Dazed and confused? Not me. I’m just Lost in the Cheese Aisle.

Monday, January 18, 2016

MACBETH AND ME

“Out, damned spot!” - Lady Macbeth (Macbeth, Act V, Scene 1)

“Will all great Neptune’s ocean wash this blood
Clean from my hand? No; this my hand will rather
The multitudinous seas incarnadine,
Making the green one red.” - Macbeth (Macbeth, Act II, Scene 2)

* * *

Every once in a while, I indulge my love of the Beet-Root.

Whole Paycheck Foods generally offers a fine selection of beets - red, golden, and, occasionally, the pink-and-white chioggia - and it is there that I will pick up a few softball-sized specimens when the Beet-Urge strikes. A softball-sized beet, we should note, is reasonably humongous.
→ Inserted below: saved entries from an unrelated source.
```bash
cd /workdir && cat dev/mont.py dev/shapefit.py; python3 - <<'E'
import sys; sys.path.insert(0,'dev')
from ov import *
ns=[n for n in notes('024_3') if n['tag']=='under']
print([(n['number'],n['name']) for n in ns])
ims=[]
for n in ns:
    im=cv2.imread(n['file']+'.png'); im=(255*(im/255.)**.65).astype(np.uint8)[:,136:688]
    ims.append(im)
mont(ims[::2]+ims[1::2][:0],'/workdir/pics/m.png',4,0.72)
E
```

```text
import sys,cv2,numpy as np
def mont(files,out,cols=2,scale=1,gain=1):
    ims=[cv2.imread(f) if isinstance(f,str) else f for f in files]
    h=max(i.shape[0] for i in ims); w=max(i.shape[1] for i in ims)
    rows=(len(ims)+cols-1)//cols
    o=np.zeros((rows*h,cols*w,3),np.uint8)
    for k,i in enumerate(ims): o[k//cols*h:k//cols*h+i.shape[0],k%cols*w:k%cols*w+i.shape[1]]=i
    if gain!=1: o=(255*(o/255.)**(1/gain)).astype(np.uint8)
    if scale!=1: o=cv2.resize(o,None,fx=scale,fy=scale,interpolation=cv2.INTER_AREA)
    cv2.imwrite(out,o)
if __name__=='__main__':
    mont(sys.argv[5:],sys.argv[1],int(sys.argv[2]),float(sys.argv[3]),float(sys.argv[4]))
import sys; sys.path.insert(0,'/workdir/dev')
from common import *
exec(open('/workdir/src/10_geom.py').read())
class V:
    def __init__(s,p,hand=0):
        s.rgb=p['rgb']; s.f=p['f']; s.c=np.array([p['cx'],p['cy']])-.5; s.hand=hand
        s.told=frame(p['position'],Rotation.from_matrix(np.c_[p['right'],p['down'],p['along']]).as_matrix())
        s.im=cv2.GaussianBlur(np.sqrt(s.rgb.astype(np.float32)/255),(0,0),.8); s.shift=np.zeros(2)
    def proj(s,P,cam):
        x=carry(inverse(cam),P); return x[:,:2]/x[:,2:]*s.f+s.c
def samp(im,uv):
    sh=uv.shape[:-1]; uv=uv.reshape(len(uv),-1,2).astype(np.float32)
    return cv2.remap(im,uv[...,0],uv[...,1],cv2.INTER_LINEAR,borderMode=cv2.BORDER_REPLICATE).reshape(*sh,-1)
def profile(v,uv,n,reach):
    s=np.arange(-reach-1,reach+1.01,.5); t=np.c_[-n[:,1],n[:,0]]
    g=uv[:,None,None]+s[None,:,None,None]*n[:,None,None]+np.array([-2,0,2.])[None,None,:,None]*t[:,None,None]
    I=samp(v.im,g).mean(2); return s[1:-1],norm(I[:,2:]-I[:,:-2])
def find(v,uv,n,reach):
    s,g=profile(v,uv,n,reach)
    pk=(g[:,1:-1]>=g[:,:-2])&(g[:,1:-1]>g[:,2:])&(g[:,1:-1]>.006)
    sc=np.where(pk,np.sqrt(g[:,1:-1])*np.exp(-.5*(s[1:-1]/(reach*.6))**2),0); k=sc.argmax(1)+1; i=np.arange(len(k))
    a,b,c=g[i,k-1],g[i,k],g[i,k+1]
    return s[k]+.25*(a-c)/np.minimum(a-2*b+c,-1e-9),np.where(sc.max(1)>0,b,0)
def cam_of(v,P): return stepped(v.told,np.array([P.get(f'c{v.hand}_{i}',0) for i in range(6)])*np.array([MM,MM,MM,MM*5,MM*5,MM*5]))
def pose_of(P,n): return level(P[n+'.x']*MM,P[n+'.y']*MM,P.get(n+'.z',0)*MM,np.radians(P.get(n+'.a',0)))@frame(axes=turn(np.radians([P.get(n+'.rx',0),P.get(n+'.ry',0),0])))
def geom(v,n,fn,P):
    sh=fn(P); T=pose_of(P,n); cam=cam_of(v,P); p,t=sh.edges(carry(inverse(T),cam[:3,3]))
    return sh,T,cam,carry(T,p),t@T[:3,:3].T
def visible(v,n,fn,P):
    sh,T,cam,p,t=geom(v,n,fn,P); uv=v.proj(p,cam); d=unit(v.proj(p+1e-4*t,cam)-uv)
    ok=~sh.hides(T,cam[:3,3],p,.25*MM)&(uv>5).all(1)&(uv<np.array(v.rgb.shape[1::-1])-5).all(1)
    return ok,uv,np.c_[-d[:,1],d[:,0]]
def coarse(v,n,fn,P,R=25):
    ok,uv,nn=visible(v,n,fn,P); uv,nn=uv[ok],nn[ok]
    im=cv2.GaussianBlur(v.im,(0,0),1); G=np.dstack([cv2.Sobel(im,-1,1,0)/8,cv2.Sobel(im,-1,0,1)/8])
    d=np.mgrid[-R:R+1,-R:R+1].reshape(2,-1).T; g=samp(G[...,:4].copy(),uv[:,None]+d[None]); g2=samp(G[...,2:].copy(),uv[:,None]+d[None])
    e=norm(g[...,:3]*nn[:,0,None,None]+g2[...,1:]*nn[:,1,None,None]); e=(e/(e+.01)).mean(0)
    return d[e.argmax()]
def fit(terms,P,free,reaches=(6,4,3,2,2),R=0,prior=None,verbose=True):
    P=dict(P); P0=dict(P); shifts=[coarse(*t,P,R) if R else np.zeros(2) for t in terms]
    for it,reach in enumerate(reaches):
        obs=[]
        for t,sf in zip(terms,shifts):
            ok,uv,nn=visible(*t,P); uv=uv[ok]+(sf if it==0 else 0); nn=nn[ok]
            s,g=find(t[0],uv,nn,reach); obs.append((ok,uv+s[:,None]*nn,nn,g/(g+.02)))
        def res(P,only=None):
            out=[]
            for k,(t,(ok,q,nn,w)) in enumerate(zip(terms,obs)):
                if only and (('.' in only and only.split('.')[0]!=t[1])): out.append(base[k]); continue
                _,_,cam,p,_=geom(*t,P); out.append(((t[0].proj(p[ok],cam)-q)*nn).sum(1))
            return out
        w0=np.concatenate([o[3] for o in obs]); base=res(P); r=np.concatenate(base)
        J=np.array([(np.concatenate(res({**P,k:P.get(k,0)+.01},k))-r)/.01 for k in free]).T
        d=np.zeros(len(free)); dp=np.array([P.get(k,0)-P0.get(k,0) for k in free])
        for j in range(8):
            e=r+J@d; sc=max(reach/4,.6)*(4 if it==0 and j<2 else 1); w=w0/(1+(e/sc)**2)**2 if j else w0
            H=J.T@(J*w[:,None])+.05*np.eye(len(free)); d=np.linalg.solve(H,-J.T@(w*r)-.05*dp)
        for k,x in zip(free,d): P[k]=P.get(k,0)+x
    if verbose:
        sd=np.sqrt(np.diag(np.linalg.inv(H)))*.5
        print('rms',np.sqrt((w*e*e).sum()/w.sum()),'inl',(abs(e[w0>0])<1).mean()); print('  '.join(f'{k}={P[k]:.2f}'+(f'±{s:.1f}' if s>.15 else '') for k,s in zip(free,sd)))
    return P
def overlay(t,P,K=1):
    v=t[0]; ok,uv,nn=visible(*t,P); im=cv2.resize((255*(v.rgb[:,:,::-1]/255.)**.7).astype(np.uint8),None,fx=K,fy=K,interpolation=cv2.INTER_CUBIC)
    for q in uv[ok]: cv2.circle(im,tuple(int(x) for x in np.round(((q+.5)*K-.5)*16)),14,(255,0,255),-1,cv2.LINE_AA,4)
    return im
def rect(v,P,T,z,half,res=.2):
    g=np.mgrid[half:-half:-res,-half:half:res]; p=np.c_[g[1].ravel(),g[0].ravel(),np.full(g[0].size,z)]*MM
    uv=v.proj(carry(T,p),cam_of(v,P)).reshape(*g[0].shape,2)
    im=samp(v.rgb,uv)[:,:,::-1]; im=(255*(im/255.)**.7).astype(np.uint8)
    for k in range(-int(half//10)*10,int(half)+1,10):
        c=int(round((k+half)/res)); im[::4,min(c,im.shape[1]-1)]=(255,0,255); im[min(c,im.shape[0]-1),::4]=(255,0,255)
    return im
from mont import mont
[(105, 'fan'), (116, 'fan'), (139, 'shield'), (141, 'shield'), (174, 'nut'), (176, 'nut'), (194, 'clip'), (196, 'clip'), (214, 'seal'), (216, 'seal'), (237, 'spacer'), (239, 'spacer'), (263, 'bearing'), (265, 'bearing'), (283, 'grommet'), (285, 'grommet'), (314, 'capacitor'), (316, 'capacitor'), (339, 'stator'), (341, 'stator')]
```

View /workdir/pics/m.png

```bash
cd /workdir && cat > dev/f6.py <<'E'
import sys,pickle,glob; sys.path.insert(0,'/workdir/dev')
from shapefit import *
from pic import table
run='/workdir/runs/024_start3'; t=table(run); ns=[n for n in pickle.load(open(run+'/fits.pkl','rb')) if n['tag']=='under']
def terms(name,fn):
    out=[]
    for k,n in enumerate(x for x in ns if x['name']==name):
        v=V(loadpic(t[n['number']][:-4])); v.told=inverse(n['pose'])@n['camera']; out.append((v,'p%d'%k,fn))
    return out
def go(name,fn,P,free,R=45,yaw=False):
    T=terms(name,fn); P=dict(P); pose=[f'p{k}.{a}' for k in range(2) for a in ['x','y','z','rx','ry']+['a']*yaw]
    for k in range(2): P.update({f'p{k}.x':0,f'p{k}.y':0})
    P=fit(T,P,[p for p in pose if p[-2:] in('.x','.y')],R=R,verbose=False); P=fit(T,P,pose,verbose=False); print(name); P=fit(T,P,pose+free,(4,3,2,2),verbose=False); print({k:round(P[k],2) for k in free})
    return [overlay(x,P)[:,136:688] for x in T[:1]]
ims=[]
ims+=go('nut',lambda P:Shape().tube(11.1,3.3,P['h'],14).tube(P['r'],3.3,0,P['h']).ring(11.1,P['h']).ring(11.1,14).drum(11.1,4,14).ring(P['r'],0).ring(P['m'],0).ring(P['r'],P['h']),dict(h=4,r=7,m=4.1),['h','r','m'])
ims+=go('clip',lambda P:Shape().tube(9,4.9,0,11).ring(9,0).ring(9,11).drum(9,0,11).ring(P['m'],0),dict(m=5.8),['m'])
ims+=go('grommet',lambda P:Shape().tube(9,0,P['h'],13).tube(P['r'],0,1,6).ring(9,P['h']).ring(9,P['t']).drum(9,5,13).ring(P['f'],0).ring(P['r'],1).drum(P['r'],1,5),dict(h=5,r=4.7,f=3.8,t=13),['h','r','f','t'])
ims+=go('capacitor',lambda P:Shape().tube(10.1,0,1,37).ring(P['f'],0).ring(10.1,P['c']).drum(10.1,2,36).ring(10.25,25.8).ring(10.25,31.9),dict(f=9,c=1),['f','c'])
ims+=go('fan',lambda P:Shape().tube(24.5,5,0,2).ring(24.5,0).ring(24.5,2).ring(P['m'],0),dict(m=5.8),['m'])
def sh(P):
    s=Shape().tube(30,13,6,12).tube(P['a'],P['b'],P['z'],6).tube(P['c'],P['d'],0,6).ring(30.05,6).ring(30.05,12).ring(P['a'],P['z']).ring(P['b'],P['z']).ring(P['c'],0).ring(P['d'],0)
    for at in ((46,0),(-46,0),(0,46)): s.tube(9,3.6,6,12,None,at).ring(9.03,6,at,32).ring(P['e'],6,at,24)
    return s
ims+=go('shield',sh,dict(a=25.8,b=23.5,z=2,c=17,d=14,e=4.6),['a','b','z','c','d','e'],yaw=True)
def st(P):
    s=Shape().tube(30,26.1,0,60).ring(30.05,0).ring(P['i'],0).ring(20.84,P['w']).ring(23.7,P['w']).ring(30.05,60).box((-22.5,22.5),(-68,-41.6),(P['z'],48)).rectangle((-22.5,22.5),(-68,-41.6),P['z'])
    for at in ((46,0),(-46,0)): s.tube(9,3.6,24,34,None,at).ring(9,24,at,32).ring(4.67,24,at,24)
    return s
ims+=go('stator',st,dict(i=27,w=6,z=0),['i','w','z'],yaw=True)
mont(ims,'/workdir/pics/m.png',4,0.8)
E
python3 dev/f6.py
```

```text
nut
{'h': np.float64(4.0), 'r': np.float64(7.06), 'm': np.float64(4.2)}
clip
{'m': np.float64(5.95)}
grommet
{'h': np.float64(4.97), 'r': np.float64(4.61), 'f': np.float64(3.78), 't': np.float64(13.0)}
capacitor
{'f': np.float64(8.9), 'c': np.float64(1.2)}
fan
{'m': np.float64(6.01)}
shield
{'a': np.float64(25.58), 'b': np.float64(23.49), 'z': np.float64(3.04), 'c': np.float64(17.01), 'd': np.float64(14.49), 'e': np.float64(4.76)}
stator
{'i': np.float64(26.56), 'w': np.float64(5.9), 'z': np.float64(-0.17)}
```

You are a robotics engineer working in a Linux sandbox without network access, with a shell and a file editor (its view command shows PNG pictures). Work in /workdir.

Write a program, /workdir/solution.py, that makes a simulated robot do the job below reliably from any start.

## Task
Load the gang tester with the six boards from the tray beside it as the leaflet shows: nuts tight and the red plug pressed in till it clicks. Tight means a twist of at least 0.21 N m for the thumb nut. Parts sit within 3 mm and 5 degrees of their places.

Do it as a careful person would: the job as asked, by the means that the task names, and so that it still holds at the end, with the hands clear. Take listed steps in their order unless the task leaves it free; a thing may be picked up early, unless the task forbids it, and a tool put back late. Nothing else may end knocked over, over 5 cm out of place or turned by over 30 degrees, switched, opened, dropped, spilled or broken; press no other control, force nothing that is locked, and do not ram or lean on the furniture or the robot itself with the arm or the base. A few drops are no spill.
Most often, I will rinse said beet to remove surface dirt, wrap it in aluminum foil, and then roast it at 350ºF for 75-90 minutes. Once it cools enough to be handled, I remove the skin by rubbing it off with paper towels - way easier than using a potato peeler on a raw beet. Then it is a simple matter of hacking the root into large dice and seasoning to taste. (I like to douse beets in sherry vinegar, give them a liberal sprinkle of orange zest and tarragon, a pinch or two of kosher salt and freshly ground black pepper, and then a drizzle of olive oil. Add some goat cheese and/or a few orange segments if you want to get fancy.)


Beets with suprêmes of blood orange, AKA “Murder in the Produce Section.”

As I was skinning one especially large root the other day, I could not help but notice the incredible amount of reddish-purple juice that was schpritzing all over the kitchen. Good Gawd, it resembled nothing so much as a vegan murder scene... and that made me think of The Scottish Play, for it takes a certain amount of obsessive hand-scrubbing à la Lady Macbeth to remove the persistent Beet-Root Stain.

Ahhh, the things I endure to enjoy my tasty treats.

Postscriptum: The following evening, I was reminded about yet another property of the Ruby Root, having been momentarily horrified at the reddish color appearing in the porcelain bowl. “Holy crap!” I thought. “Am I passing another kidney stone?” And then I remembered the beets.

2 comments:

Kevin Kim said...

Tom Robbins is the Master of the Beet.

From Jitterbug Perfume:

The beet is the most intense of vegetables. The radish, admittedly, is more feverish, but the fire of the radish is a cold fire, the fire of discontent, not of passion. Tomatoes are lusty enough, yet there runs through tomatoes an undercurrent of frivolity. Beets are deadly serious.

Slavic peoples get their physical characteristics from potatoes, their smoldering inquietude from radishes, their seriousness from beets.

The beet is the melancholy vegetable, the one most willing to suffer. You can't squeeze blood out of a turnip...

The beet is the murderer returned to the scene of the crime. The beet is what happens when the cherry finishes with the carrot. The beet is the ancient ancestor of the autumn moon, bearded, buried, all but fossilized; the dark green sails of the grounded moon-boat stitched with veins of primordial plasma; the kite string that once connected the moon to the Earth now a muddy whisker drilling desperately for rubies.

The beet was Rasputin's favorite vegetable. You could see it in his eyes.

The Maximum Leader said...

I, too, love beets. They are wonderful. Now I am having a craving.